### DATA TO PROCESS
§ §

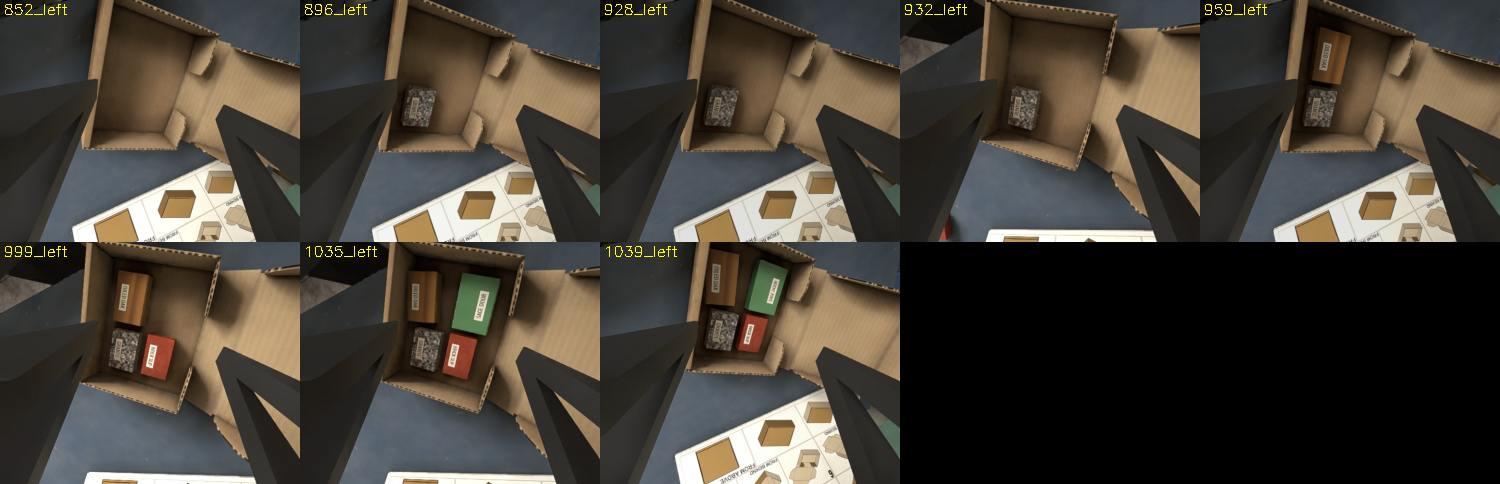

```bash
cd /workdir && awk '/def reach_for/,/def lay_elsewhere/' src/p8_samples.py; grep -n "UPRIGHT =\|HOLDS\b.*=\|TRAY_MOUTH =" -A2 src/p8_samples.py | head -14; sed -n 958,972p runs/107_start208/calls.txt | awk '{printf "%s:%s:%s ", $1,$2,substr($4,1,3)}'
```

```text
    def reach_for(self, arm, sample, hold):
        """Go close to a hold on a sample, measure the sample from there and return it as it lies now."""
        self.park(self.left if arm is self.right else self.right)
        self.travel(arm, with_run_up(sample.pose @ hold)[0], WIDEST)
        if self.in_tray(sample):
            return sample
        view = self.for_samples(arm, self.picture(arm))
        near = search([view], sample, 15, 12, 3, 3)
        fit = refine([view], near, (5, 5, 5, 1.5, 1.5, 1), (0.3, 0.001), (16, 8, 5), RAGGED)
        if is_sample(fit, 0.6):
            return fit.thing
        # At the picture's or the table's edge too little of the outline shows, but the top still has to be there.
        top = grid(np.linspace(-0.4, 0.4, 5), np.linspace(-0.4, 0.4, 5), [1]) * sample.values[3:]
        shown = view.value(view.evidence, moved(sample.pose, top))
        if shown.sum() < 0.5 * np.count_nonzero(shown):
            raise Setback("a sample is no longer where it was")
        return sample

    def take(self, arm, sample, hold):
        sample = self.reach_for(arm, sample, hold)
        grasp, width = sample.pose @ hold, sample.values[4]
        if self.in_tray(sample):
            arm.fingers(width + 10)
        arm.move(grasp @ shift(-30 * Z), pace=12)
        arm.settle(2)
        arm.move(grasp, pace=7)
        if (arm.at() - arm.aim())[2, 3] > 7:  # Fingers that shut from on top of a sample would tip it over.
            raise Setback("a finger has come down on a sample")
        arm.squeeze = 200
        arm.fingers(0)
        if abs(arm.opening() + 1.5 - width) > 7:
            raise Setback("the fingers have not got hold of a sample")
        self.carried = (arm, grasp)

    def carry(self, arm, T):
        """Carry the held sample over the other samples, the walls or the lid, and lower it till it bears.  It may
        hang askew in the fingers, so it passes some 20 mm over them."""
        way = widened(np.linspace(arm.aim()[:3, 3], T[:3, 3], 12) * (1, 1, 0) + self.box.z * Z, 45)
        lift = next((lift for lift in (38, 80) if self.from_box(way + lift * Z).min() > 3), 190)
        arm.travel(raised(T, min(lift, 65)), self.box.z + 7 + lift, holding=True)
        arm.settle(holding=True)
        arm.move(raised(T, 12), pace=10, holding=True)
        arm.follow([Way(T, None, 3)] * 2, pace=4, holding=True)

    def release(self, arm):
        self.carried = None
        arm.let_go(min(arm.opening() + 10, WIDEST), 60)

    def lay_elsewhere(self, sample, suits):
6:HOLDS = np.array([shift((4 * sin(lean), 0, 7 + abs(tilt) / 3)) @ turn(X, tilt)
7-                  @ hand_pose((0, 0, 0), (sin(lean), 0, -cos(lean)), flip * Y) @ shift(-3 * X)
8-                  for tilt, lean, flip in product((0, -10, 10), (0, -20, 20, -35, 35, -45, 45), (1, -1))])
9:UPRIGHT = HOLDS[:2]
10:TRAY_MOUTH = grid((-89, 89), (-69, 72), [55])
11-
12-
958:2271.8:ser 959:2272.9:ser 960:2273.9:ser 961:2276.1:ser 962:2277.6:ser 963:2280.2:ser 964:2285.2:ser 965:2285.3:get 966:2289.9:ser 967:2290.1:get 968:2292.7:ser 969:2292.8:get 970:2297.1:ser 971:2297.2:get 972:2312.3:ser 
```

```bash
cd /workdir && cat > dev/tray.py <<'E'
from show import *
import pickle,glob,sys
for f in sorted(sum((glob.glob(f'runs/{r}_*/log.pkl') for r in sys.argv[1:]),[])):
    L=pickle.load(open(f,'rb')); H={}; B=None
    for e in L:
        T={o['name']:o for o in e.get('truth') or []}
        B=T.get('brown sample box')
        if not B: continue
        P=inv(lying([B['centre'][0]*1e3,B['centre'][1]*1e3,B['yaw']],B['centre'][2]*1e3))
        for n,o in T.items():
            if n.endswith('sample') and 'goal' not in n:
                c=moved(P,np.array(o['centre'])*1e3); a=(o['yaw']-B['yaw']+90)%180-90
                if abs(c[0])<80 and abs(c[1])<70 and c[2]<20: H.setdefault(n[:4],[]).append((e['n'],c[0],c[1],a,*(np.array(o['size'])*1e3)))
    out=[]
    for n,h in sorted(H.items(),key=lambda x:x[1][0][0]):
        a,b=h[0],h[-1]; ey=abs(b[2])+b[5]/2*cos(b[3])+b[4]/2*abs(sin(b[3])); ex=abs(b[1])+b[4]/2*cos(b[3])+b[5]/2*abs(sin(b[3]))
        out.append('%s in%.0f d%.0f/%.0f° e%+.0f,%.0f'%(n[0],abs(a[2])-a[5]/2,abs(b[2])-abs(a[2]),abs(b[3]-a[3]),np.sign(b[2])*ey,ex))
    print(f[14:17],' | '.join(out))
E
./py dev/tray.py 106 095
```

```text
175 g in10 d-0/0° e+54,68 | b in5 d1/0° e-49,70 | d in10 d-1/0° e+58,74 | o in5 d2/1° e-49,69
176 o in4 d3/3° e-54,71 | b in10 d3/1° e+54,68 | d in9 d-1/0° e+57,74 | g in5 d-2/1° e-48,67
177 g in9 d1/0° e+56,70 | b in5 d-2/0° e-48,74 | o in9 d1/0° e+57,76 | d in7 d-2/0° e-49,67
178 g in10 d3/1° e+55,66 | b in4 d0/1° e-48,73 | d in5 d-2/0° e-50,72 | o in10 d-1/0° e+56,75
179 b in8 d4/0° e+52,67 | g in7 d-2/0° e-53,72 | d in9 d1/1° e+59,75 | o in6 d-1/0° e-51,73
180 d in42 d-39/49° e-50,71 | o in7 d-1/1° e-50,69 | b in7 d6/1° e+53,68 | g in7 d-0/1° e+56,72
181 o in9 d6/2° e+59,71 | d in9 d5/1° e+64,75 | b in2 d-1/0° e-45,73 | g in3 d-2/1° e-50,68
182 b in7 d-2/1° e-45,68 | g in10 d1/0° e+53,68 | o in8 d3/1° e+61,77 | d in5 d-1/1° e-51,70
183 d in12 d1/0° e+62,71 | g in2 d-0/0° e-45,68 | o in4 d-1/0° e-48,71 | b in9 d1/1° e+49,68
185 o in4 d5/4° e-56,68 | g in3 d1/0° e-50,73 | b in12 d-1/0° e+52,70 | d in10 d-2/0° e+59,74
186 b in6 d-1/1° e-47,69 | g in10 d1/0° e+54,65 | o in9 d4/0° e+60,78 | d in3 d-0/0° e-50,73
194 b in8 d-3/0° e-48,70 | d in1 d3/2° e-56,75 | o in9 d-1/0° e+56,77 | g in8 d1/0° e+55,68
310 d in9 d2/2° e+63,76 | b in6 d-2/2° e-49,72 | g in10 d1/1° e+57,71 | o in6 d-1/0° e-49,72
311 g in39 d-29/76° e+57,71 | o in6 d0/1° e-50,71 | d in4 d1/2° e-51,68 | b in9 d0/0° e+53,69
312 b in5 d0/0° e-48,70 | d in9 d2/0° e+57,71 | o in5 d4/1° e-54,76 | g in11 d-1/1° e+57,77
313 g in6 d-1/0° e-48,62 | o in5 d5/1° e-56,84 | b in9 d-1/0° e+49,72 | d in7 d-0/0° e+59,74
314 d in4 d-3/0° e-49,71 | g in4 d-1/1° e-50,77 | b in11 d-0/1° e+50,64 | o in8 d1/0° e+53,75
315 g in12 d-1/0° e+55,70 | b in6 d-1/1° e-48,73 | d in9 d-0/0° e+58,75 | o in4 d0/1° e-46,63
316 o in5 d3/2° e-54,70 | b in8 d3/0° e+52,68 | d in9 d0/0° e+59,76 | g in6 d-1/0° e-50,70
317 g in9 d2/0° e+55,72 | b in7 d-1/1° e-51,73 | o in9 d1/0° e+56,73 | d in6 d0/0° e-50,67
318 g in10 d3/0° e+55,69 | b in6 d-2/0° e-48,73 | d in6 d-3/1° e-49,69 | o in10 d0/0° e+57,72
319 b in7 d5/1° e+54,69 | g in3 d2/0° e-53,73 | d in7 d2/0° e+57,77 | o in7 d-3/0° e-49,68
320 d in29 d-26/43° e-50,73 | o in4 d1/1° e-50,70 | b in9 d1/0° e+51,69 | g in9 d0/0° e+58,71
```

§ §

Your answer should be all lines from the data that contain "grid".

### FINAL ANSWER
        top = grid(np.linspace(-0.4, 0.4, 5), np.linspace(-0.4, 0.4, 5), [1]) * sample.values[3:]
10:TRAY_MOUTH = grid((-89, 89), (-69, 72), [55])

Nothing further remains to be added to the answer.